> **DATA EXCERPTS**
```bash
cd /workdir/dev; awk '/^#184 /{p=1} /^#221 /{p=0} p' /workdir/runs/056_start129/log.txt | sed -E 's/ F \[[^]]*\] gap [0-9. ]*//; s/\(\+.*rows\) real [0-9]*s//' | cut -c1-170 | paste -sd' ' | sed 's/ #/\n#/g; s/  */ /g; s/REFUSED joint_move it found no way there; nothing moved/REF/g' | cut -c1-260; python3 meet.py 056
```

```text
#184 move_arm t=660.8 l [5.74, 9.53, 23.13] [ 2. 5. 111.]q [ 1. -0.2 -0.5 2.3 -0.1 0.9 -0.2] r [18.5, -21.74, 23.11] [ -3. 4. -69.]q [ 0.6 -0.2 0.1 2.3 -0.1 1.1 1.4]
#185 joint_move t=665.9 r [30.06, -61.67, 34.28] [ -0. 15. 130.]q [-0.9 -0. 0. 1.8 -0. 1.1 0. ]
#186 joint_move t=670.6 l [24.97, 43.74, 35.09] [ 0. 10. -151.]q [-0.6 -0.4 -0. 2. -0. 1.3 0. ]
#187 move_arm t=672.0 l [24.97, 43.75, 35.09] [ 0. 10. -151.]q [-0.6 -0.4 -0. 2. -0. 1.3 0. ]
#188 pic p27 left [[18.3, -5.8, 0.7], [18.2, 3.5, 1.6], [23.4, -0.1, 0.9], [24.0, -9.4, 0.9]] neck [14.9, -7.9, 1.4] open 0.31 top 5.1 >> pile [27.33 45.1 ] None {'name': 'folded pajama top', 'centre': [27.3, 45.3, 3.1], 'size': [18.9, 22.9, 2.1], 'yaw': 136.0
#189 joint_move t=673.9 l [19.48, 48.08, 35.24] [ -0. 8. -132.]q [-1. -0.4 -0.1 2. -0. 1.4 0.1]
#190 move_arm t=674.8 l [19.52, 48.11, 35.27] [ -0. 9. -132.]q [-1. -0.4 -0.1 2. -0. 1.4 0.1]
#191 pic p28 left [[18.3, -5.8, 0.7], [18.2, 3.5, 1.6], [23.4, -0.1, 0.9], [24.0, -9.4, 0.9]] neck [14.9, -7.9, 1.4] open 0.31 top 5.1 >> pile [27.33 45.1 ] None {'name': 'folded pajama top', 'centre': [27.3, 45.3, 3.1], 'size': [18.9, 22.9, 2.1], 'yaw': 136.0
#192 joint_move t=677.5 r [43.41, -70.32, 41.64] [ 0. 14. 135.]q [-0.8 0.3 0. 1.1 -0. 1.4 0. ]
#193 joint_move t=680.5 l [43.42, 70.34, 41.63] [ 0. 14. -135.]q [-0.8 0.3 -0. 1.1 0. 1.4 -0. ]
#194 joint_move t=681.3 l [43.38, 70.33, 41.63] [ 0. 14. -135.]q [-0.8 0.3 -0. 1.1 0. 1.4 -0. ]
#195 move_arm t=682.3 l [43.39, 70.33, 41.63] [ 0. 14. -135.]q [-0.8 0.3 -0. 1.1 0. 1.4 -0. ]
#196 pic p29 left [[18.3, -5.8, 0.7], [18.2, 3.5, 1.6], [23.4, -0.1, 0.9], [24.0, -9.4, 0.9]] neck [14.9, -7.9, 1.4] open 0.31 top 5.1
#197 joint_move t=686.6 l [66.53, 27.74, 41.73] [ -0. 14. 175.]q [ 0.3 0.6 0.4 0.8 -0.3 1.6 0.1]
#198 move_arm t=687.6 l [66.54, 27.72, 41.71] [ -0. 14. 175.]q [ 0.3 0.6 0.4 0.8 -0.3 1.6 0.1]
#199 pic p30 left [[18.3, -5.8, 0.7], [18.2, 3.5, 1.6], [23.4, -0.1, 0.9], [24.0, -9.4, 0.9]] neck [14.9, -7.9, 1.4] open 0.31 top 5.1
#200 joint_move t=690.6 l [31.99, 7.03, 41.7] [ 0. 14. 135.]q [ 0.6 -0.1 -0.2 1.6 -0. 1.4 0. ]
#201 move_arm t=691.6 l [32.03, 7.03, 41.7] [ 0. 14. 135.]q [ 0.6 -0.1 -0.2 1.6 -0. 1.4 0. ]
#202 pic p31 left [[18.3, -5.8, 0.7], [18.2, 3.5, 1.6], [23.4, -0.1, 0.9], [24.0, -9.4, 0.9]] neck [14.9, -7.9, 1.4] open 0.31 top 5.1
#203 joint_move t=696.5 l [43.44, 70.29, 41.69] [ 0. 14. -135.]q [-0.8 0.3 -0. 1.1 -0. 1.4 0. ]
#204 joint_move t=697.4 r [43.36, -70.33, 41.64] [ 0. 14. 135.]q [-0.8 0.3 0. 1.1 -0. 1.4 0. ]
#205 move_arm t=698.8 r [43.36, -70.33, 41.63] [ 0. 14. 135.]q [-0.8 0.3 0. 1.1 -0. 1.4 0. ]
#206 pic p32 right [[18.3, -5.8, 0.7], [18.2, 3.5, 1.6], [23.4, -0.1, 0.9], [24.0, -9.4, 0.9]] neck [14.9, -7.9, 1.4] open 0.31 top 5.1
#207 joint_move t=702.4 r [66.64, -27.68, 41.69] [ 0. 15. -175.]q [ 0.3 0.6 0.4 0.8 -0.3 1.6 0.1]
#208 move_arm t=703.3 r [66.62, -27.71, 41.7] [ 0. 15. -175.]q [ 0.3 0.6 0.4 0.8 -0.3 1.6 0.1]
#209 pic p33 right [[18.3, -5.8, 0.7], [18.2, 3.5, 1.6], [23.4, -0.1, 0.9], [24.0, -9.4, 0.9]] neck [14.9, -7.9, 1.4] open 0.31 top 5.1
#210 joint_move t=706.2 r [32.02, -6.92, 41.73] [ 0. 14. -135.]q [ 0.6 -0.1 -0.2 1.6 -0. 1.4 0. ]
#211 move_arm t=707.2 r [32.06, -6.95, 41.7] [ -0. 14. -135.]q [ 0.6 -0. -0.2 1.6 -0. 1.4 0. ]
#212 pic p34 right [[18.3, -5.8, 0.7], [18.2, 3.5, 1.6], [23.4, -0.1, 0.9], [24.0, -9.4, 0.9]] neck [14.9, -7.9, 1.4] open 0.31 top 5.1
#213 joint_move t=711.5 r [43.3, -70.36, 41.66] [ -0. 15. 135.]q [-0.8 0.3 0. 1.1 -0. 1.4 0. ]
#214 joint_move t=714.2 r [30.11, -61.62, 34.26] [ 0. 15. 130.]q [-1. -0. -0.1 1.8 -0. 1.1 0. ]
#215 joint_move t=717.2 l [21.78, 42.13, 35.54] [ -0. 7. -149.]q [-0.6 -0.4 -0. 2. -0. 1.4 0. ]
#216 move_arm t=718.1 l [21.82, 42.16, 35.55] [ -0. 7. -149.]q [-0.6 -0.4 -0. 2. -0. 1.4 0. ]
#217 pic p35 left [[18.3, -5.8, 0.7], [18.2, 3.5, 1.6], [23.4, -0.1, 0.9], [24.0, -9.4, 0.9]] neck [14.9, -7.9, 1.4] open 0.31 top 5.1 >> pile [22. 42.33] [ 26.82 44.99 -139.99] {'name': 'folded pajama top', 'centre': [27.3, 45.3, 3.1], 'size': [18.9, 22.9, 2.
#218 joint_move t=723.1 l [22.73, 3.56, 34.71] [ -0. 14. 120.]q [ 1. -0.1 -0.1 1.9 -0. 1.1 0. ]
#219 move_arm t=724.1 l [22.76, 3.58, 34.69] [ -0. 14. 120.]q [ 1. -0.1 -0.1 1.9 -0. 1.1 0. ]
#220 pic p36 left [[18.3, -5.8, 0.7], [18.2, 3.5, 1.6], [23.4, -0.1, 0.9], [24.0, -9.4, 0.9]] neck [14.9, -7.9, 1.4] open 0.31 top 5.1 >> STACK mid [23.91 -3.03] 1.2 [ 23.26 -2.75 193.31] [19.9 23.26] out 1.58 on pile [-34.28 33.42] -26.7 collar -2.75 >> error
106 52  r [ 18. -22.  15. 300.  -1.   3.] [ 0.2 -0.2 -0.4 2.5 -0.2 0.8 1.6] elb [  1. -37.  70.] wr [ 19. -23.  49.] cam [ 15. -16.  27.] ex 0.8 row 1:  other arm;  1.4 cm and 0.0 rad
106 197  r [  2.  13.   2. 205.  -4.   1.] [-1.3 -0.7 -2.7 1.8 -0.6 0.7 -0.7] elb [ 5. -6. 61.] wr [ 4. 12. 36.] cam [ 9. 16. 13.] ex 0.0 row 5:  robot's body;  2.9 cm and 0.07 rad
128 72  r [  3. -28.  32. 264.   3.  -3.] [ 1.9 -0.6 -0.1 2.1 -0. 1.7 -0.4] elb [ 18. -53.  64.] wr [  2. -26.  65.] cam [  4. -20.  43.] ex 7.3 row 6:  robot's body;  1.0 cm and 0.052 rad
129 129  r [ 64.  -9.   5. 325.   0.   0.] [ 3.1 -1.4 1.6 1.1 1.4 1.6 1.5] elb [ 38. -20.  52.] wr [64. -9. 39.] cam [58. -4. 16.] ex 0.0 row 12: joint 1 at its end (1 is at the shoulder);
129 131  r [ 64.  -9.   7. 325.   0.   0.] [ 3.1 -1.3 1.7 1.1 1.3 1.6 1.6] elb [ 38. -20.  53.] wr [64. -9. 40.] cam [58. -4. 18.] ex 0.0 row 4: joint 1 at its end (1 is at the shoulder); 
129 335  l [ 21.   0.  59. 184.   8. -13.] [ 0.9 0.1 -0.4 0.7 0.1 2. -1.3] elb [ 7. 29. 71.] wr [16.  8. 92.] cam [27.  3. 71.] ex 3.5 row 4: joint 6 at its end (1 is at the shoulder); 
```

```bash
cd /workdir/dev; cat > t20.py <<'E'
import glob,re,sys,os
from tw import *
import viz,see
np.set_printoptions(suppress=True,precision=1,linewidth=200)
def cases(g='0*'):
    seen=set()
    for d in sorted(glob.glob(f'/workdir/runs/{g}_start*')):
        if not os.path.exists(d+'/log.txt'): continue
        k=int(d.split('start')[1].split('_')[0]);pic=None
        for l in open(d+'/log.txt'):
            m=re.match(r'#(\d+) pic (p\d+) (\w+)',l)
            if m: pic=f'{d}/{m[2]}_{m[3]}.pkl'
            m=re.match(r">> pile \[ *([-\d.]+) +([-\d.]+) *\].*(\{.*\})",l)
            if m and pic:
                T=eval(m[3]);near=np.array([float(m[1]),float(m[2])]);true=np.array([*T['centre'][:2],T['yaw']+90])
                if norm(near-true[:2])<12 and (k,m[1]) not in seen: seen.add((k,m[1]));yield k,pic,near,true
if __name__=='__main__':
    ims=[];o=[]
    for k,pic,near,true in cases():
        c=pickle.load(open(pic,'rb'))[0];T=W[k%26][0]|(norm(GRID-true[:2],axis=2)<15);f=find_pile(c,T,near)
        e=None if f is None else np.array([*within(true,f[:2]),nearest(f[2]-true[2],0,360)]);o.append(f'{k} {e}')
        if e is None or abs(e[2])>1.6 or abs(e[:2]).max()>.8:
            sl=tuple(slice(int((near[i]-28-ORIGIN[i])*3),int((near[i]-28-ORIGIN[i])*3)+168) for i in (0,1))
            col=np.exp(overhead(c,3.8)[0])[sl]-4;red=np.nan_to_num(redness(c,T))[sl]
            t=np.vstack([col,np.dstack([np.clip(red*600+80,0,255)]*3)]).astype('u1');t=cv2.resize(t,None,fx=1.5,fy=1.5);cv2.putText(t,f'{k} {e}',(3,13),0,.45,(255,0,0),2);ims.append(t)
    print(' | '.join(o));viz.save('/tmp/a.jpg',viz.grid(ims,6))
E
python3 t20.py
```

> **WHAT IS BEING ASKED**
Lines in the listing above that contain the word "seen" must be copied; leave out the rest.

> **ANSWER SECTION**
    seen=set()
                if norm(near-true[:2])<12 and (k,m[1]) not in seen: seen.add((k,m[1]));yield k,pic,near,true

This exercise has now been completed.